Buffalo went 19-10 in Hurley’s first season, winning the program’s first-ever MAC East title. But a dip was expected after losing MAC Player of the Year, JavonMcCrea. Instead, Buffalo led both Kentucky and Wisconsin at halftime of their games. After slipping to 6-6 in MAC play on Feb. 14, Hurley brought everything back to basics. He showed his team film of the 1990 national title game, when UNLV blew out Duke 103-73, and talked about how hard they worked the next season to reverse course. Duke, of course, beat UNLV 79-77 in the national semifinals in 1991. And after Hurley’s motivation—plus a re-focus on skill work—Buffalo went on a streak of its own. The Bulls (23-9), led by forward Justin Moss (17.7 ppg) and guard Shannon Evans (15.4), have won eight straight games. They’ve become such a trendy upset pick that even President Obama selected them to upset West Virginia. “We lost three really heartbreaking games, our psyche was damaged,” Hurley said. “Give credit to the kids, it wasn’t easy to do. There was a lot of soul searching, but they took the season in a different direction.”

And while Hurley’s rise is meteoric by any standard, this run has many speculating on where his ascension could continue. This year, anyway, it looks like he’ll return to Buffalo. He brings back four starters and has secured a top-flight recruiting class.

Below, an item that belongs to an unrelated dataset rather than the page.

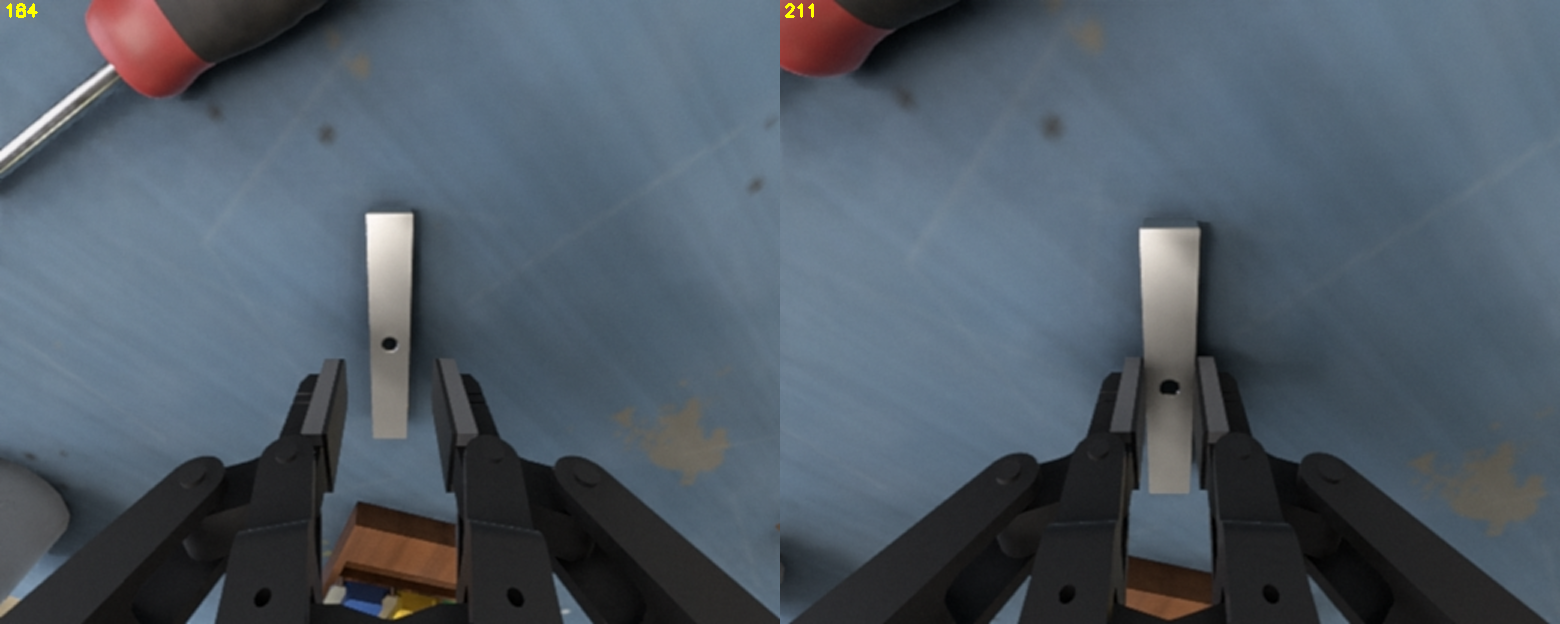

With no high-end jobs open, perhaps he stays for another few years. A few members of the Duke family hinted that they wouldn’t be surprised to see Hurley replace Krzyzewski one day, another name to add to the usual suspect list of replacements like Collins, Brey, Steve Wojciechowski, Tommy Amaker and Johnny Dawkins.

And while projecting that Hurley will succeed Coach K may seem premature, so would have imagining him leading a team to the NCAA tournament five years after entering the business. If you believe in serendipity, Hurley Sr. points out that the oldest of Bobby’s three children, daughter Cameron, is a freshman at Duke. Yes, she’s named after Cameron Indoor Stadium.

Krzyzewski chuckled when asked about the Hurley theory floating around the Duke family. “Who knows?” Krzyzewski said, sounding a bit annoyed. “After the next week, if we don’t win, they might want a guy to come in sooner than later. He’s certainly one of the guys mainly responsible for me still being here. It was a lot easier to coach with Bobby Hurley as your point guard.”

In Buffalo, Hurley has made history by capturing the school’s first-ever NCAA tournament berth. And while a bumpy path led him to Buffalo, his basketball pedigree and accelerated success certainly hint at a level of success in coaching that will leave him more satisfied than his playing career.